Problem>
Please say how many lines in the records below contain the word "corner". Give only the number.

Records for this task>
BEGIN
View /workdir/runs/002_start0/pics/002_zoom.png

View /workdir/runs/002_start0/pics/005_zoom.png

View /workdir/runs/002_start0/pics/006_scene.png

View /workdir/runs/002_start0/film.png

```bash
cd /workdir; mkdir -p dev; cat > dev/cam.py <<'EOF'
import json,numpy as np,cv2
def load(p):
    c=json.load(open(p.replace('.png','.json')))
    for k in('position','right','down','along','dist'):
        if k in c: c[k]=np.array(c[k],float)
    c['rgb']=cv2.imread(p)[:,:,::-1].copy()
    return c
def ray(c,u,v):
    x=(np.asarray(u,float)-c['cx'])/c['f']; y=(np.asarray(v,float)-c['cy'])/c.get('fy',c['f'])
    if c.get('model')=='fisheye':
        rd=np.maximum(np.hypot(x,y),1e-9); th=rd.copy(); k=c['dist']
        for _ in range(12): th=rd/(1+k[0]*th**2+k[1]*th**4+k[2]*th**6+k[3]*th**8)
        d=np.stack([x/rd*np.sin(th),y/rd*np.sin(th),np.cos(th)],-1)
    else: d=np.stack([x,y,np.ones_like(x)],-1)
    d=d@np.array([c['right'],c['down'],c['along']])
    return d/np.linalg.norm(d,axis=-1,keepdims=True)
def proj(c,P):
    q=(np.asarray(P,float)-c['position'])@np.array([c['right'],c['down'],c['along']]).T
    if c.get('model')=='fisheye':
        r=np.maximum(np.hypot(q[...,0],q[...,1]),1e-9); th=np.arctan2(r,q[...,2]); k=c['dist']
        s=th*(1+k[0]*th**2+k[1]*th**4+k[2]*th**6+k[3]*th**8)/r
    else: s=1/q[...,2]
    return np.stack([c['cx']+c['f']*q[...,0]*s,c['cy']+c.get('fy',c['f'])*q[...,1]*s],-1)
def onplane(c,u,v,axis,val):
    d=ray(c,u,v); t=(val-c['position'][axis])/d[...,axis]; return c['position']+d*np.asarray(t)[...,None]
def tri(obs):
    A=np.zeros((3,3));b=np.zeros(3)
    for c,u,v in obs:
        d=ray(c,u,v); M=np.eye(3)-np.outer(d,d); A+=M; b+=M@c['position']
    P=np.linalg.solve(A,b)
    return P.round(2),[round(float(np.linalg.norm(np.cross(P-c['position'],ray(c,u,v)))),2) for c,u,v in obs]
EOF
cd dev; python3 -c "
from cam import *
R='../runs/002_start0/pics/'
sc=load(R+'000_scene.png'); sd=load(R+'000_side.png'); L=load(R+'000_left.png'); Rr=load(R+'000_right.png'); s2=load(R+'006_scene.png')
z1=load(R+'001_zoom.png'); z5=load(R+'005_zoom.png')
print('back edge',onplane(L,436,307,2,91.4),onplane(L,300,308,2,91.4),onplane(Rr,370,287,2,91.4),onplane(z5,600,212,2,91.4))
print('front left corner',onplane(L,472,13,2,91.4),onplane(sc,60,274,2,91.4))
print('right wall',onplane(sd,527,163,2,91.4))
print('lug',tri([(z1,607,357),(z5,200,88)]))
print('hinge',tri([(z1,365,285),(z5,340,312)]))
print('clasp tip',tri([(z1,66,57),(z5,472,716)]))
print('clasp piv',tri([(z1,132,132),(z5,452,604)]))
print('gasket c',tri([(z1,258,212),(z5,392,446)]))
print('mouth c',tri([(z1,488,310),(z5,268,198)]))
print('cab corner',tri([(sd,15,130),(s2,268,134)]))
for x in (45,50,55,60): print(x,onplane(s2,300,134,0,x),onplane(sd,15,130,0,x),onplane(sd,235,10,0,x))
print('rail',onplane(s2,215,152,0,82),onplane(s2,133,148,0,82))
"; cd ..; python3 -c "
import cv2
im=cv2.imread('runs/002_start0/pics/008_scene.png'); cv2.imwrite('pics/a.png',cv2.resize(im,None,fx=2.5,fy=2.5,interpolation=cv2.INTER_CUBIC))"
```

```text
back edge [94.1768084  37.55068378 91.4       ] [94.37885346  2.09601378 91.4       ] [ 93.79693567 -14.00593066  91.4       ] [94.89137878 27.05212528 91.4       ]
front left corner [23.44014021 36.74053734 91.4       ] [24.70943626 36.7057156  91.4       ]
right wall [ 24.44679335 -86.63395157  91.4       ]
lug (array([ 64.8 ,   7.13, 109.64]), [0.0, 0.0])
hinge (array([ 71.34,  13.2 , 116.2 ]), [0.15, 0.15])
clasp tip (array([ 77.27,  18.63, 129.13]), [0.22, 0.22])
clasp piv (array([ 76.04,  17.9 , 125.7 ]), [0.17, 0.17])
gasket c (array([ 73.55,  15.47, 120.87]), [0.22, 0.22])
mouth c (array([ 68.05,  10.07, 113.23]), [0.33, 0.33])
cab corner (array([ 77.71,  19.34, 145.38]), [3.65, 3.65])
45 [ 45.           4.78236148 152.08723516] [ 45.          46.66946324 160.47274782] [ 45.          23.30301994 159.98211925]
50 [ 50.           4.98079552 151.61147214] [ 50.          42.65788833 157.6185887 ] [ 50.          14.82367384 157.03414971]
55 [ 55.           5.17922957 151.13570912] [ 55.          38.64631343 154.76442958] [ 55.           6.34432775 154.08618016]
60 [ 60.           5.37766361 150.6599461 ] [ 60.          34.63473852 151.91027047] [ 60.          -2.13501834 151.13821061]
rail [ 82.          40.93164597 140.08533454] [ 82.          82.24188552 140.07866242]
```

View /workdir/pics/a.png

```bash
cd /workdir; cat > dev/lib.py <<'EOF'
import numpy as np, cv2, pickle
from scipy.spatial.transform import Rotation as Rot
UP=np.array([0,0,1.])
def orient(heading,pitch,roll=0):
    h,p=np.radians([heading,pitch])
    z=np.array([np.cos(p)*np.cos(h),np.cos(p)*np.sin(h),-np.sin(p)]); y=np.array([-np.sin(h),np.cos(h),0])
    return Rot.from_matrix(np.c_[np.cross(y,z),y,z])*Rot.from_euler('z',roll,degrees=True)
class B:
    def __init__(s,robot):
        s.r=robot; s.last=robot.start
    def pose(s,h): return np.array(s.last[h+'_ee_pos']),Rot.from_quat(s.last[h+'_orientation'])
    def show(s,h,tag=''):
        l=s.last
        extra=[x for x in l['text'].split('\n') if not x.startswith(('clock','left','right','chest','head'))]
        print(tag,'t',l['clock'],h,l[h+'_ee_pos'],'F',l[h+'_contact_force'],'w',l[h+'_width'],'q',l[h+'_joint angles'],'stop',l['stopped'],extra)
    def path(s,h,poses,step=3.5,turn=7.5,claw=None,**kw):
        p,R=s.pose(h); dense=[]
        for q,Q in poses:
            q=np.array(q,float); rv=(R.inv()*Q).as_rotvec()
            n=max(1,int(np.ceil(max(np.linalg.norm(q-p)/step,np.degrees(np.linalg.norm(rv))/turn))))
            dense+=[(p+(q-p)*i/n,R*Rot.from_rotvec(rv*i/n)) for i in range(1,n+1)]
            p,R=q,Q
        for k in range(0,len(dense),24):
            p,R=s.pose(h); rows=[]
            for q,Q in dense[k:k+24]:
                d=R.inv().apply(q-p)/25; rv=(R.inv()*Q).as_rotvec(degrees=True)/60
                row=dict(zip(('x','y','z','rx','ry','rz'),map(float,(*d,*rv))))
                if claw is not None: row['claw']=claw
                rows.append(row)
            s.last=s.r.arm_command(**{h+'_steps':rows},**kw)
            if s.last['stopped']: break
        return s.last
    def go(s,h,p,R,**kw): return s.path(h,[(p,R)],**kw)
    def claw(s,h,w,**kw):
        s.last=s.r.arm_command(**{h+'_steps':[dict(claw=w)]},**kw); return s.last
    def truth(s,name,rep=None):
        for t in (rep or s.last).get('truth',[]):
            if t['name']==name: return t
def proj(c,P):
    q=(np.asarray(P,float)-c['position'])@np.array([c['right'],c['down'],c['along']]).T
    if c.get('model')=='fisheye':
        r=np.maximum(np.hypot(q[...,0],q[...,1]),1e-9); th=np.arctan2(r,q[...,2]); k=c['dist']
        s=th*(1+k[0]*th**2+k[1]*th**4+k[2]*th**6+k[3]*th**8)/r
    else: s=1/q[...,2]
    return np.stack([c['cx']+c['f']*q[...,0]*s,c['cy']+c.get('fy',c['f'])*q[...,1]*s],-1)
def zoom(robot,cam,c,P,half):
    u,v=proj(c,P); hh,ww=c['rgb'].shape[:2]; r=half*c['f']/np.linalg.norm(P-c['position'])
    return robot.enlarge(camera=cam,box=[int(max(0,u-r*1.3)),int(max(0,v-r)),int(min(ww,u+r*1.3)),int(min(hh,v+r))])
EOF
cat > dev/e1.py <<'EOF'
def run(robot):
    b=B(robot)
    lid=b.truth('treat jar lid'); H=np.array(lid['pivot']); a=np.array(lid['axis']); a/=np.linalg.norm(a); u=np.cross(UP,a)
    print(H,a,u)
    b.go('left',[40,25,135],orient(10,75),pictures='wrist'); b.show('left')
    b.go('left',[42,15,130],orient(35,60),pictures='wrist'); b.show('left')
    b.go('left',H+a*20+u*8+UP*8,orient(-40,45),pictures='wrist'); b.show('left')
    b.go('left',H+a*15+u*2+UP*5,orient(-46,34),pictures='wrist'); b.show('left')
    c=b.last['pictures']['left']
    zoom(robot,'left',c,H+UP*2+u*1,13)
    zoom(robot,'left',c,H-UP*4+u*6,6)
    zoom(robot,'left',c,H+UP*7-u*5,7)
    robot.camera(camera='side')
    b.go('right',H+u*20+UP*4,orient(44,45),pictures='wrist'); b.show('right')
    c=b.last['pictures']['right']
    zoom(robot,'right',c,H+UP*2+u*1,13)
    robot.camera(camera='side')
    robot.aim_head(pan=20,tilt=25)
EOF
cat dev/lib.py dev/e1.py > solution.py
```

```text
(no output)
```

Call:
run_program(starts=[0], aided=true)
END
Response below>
4